The CH domain of Upf1 mediates interaction with Rps26. (A) Schematic representation of Upf1 fragments tested for interaction with Rps26. (B,C) Two-hybrid assays were performed in the GGY1::171 upf1Δ strain to prevent any effects of possible oligomerization with endogenous Upf1 protein. Interaction of Rps26 with either full-length Upf1 mutant alleles (B) or indicated truncations of Upf1 (C) are shown. Values for β-galatosidase assays represent mean ± standard deviation for three independent experiments performed on cultures from independent transformants.

The CH domain of Upf1 mediates interaction with Rps26. (A) Schematic representation of Upf1 fragments tested for interaction with Rps26. (B,C) Two-hybrid assays were performed in the GGY1::171 upf1Δ strain to prevent any effects of possible oligomerization with endogenous Upf1 protein. Interaction of Rps26 with either full-length Upf1 mutant alleles (B) or indicated truncations of Upf1 (C) are shown. Values for β-galatosidase assays represent mean ± standard deviation for three independent experiments performed on cultures from independent transformants.

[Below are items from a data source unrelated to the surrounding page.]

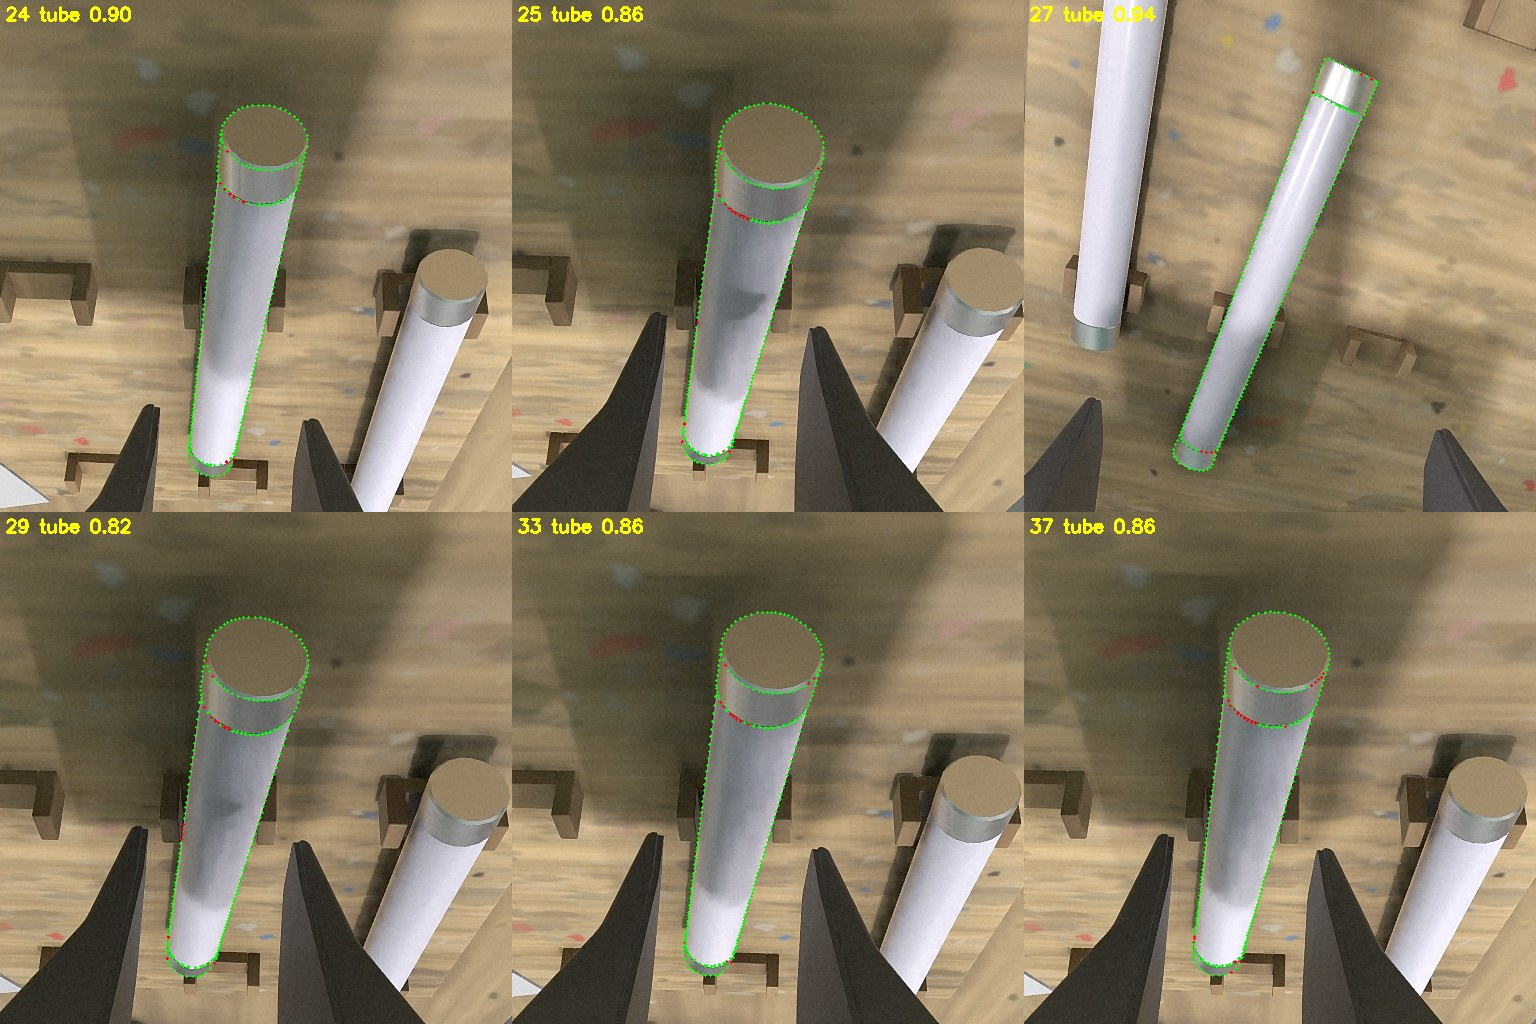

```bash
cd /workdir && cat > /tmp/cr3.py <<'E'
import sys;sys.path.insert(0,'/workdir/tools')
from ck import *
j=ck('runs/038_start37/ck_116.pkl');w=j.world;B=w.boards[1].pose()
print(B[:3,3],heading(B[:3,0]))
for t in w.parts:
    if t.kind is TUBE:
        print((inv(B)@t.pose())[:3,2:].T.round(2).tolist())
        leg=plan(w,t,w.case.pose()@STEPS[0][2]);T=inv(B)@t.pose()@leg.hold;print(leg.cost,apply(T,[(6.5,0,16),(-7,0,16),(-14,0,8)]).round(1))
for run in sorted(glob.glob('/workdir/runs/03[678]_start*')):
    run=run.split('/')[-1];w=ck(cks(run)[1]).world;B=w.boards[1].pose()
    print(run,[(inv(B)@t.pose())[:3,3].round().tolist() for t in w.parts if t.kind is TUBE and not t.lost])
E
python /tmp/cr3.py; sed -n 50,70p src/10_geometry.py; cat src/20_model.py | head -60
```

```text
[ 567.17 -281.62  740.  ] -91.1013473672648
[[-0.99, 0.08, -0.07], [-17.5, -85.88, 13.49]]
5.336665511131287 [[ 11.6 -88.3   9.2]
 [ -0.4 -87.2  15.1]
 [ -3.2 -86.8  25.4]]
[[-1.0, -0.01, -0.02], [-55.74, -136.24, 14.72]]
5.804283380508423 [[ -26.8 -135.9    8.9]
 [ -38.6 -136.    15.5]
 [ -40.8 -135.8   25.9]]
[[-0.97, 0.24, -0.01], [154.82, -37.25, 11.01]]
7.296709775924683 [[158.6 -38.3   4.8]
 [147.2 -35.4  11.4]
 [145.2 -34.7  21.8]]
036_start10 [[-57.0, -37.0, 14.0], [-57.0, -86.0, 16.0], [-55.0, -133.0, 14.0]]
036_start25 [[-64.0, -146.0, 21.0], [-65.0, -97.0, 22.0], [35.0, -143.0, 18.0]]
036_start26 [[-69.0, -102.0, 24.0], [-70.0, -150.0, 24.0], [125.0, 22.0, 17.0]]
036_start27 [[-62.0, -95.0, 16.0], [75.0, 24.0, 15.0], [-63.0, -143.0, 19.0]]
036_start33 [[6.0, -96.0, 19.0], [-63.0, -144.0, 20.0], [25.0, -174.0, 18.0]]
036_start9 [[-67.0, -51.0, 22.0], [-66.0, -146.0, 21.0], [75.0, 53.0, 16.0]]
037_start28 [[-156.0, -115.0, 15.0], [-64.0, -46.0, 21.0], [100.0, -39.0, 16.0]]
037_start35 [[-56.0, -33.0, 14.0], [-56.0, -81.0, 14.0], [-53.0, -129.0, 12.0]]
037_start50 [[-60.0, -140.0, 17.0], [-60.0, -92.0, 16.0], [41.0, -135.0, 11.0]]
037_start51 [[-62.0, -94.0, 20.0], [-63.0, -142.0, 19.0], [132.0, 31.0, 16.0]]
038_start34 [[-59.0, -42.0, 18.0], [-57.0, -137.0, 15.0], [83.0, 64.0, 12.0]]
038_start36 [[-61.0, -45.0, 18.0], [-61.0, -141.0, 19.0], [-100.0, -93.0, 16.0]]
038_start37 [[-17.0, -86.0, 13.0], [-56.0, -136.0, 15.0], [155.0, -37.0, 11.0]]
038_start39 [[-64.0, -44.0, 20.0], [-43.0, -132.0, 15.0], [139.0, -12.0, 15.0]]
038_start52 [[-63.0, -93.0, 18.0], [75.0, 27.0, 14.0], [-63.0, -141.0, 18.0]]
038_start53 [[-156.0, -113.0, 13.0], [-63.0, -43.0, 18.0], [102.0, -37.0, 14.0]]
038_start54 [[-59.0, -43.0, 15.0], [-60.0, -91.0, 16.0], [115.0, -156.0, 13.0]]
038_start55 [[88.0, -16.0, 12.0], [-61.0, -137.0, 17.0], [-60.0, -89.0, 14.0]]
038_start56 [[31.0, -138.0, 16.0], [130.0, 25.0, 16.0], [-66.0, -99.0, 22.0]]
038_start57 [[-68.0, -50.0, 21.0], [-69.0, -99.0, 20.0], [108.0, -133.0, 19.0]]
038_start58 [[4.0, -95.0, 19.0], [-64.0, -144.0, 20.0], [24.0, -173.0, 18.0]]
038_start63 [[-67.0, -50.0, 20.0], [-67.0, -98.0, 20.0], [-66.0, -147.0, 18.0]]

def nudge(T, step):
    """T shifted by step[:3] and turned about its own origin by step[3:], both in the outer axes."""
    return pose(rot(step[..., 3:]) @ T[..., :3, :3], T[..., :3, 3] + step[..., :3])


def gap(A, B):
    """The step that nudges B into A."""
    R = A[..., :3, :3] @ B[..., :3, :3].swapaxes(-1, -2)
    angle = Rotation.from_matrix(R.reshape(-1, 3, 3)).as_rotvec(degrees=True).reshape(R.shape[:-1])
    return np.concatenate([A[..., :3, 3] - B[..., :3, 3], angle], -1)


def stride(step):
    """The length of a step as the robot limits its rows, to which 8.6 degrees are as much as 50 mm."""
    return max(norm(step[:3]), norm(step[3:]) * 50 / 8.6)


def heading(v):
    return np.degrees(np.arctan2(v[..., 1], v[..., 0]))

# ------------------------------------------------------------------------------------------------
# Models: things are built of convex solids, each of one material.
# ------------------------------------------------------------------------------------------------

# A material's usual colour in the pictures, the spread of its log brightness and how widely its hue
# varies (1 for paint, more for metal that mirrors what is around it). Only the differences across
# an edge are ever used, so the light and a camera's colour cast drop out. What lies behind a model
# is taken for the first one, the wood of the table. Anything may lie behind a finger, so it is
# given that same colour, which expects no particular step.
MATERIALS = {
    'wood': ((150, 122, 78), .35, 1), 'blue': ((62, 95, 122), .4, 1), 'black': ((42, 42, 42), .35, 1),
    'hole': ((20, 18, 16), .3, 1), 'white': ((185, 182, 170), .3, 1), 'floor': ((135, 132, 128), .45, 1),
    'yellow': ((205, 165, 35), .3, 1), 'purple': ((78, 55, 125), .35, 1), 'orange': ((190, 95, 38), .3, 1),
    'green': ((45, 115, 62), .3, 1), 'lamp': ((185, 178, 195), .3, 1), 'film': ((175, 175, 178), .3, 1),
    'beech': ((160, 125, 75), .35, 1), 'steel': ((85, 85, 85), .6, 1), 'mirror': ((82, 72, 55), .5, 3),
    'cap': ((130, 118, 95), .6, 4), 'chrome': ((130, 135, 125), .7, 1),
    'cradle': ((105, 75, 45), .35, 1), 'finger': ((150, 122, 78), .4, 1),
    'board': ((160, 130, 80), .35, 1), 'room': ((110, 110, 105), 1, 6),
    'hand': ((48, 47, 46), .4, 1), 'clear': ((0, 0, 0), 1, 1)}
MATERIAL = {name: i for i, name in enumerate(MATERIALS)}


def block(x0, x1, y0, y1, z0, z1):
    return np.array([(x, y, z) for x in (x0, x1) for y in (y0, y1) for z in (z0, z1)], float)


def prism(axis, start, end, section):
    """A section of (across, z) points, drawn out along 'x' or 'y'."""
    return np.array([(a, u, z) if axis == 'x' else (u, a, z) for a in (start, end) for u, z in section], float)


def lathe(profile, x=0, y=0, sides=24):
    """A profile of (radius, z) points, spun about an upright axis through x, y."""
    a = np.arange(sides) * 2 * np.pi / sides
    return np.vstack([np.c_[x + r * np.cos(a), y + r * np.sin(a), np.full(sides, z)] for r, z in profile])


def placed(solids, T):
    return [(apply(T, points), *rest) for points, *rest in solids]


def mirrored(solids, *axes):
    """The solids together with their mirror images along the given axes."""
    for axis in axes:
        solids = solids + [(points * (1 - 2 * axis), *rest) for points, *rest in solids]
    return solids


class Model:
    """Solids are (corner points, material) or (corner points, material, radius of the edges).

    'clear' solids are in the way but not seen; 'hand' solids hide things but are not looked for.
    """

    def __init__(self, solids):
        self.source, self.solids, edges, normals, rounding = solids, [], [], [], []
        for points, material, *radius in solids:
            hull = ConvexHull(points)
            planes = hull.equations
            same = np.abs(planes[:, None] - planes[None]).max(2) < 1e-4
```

Upf1 N terminus is required for its interaction with Rps26

Mutations in the Upf1 N terminus completely disrupted its interaction with Rps26 (Fig. 5B). However, the ability of two different Upf1 proteins with C-terminal amino acid substitutions (DE572AA or RR793AA) to retain interaction with Rps26 does not rule out the possibility that the Upf1 C terminus also interacts with Rps26. To define more precisely the domain(s) of Upf1 that mediate interaction with Rps26, we further tested the interactions of a series of previously characterized N- and C-terminal Upf1 truncations (Fig. 5A; He et al. 1997). We first tested Upf1(1–289), which harbors only the first 289 amino acid residues of Upf1, and Upf1(290–971), which lacks the first 289 amino acids of Upf1. Upf1(1–289), which includes the CH domain but lacks the helicase domains of Upf1, still showed interaction with Rps26 (Fig. 5C). Upf1(290–971), on the other hand, failed to show any interaction with Rps26 (Fig. 5C), confirming that the C-terminal domains of Upf1 are not important for binding to Rps26. To further narrow down the minimal interaction domain on Upf1, we tested N- and C-terminal truncations of the Upf1(1–289) fragment. Since residues 62 and 84 were found to be important for Rps26 interaction (Fig. 5B), fragments tested spanned residues 1–181, 1–207, 62–181, 62–207, and 62–289 (Fig. 5A). The shortest Upf1 fragment that still retained the ability to interact with Rps26 was comprised of residues 62–207 (Fig. 5C). Interestingly, the interaction of Upf1(1–289) with Rps26 was weaker than that observed with either full-length Upf1, or the shortest Upf1(62–207) fragment.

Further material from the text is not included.